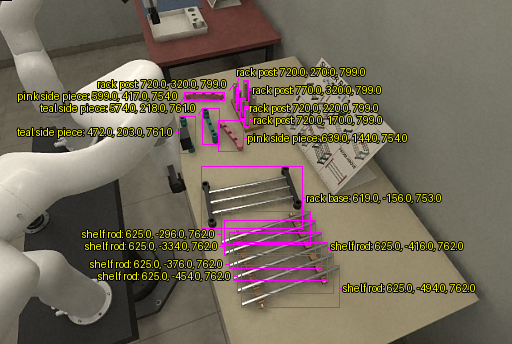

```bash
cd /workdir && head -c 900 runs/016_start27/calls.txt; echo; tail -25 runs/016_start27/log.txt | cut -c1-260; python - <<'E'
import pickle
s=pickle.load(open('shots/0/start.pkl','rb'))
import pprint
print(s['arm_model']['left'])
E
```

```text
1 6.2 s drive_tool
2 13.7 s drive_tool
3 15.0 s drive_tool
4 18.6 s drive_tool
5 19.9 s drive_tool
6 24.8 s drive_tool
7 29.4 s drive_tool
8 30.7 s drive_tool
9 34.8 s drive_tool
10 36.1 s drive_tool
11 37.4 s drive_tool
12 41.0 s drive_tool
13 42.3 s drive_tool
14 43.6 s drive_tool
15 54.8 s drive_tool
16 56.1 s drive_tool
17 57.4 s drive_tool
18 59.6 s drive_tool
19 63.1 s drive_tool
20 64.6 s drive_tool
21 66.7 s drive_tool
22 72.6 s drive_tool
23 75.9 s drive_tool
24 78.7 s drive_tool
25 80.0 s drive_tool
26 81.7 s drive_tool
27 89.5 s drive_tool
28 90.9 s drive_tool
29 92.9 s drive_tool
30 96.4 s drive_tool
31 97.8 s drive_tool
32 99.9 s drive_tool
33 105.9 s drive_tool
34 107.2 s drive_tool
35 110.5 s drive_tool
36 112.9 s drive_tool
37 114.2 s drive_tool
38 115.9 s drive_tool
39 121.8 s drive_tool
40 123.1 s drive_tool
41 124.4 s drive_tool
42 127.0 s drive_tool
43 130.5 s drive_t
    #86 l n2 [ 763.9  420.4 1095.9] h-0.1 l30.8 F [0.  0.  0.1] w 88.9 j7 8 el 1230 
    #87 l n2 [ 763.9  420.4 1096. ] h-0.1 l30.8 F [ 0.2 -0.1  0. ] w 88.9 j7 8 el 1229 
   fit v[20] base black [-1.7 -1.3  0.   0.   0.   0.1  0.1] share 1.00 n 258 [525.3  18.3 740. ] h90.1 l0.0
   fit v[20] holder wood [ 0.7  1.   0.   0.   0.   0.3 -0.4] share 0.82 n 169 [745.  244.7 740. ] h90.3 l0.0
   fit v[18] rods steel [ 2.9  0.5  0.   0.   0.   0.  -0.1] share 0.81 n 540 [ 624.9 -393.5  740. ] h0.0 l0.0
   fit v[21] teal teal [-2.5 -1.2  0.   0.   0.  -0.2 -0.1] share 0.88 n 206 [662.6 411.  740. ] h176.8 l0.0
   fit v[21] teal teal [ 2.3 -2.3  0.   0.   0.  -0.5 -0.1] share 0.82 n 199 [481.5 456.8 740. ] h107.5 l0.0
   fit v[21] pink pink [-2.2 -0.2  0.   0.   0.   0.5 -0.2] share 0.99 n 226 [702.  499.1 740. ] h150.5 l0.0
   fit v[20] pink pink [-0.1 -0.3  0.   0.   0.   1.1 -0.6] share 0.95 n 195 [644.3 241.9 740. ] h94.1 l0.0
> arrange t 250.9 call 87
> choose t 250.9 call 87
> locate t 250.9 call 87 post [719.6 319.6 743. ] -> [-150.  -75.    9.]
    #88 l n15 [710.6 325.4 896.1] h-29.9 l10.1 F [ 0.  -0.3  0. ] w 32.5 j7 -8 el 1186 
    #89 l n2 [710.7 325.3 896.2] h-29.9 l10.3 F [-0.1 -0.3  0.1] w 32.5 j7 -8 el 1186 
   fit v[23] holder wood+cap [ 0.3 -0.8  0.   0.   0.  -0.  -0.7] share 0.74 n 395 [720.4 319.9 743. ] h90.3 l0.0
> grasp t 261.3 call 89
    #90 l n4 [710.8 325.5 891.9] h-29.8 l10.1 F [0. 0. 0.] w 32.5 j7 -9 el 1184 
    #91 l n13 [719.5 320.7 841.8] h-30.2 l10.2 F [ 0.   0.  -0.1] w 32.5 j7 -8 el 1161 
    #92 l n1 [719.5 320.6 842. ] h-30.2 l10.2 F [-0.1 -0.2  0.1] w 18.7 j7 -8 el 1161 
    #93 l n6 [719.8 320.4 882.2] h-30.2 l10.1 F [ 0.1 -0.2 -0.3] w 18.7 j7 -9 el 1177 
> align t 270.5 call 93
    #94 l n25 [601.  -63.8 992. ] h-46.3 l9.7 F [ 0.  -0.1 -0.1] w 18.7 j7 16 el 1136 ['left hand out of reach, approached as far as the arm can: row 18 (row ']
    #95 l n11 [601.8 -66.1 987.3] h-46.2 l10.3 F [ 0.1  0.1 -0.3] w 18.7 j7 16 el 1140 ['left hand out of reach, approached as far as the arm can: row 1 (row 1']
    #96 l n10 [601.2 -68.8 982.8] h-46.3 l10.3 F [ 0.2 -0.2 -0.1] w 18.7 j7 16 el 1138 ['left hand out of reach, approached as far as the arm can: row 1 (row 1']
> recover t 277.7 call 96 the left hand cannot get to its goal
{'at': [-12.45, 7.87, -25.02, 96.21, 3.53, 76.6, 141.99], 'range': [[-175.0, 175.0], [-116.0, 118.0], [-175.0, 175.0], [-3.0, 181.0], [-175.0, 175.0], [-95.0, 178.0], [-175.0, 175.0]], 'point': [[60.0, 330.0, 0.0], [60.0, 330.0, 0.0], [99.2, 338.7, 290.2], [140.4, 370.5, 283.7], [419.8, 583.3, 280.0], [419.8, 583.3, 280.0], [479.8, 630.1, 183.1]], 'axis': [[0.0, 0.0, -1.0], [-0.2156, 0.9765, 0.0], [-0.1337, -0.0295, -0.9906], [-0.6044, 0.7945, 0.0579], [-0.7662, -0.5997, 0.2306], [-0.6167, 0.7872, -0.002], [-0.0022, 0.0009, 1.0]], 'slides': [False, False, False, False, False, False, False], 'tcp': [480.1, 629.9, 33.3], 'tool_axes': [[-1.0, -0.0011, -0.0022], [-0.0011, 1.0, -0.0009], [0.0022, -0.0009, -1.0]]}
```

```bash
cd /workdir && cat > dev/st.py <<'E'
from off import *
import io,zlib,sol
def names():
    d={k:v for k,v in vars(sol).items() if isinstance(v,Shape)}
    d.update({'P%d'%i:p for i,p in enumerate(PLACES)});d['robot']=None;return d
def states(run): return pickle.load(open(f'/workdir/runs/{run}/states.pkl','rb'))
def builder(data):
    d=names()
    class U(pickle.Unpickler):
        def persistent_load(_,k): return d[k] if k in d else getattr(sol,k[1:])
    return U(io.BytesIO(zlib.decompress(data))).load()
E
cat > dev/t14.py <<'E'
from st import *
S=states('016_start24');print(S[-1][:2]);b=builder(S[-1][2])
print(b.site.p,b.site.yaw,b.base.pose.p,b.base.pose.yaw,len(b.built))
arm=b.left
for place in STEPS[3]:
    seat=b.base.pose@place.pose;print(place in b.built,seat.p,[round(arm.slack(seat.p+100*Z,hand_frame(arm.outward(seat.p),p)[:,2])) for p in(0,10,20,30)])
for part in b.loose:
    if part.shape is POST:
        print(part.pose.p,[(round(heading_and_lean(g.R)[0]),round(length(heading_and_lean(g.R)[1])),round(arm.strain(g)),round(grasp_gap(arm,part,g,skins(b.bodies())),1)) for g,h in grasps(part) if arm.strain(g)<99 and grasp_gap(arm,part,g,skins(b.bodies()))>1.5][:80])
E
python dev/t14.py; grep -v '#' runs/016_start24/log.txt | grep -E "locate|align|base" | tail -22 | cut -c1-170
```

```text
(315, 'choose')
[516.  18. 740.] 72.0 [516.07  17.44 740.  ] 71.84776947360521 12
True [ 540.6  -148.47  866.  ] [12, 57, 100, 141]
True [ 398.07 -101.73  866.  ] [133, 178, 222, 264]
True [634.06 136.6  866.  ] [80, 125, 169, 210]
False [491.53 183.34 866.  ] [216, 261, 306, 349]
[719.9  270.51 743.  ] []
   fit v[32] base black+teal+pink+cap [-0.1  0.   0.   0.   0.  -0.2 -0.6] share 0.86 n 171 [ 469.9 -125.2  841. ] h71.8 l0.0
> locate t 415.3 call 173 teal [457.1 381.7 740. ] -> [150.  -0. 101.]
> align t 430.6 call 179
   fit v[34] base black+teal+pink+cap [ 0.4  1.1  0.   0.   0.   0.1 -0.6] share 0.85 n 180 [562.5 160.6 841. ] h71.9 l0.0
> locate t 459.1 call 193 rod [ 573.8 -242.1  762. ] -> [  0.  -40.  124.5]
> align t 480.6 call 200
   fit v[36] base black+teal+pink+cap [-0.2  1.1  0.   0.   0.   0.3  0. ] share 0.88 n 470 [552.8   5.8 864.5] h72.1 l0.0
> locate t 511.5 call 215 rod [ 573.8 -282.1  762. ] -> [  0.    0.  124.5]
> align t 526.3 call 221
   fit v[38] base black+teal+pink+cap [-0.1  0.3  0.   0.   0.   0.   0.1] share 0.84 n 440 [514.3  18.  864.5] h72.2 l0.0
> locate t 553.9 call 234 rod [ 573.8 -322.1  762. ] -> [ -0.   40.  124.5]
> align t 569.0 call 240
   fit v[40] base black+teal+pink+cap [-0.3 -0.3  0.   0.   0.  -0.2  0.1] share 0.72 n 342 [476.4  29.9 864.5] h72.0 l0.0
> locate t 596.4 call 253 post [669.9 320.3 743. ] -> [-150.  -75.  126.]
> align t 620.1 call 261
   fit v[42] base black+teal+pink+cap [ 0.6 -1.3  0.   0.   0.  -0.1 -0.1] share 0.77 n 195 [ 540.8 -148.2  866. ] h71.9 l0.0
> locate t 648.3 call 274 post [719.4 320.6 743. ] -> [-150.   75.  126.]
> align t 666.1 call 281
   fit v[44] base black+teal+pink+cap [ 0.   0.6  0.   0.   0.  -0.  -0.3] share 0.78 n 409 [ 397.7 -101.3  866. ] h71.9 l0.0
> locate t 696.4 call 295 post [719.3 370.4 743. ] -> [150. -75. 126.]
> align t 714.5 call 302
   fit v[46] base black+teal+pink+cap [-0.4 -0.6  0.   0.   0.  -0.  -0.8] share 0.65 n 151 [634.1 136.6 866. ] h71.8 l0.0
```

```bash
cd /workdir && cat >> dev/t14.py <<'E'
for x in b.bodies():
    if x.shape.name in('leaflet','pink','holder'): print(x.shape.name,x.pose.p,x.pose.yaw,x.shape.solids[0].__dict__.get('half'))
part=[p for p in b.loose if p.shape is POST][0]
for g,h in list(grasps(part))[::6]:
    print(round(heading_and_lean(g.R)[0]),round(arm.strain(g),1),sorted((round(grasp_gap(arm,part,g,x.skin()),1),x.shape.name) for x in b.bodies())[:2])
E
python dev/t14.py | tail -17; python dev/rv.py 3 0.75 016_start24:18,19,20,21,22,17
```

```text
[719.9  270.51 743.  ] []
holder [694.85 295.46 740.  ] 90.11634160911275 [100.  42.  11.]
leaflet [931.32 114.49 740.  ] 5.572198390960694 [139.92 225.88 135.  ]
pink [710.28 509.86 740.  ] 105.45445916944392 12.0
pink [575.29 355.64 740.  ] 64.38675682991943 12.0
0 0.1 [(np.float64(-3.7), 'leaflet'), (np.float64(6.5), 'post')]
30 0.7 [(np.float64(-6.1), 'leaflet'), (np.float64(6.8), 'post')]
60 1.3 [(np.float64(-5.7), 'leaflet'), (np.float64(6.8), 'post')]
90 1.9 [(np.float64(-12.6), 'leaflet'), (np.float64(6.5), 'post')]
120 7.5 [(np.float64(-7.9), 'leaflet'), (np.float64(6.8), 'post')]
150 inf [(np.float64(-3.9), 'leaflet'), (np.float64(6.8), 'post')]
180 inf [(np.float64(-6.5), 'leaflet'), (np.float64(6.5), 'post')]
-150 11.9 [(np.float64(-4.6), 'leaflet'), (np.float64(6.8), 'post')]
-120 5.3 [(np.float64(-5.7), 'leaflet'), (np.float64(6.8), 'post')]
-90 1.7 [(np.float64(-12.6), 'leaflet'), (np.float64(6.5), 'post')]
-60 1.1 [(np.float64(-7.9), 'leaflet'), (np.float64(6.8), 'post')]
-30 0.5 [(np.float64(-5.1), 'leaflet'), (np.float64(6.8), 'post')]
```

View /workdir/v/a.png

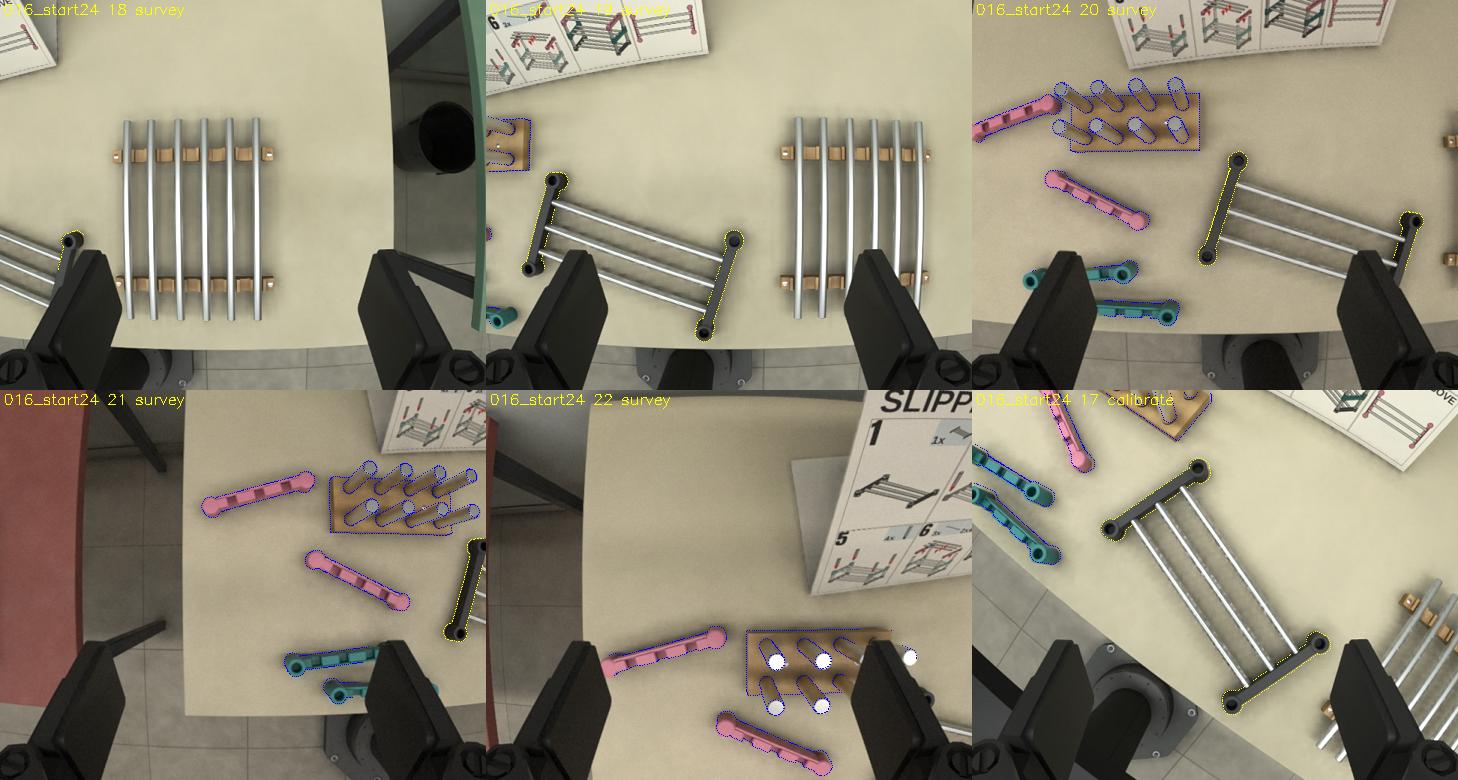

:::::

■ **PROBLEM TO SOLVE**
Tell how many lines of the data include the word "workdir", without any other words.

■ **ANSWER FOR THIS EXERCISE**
5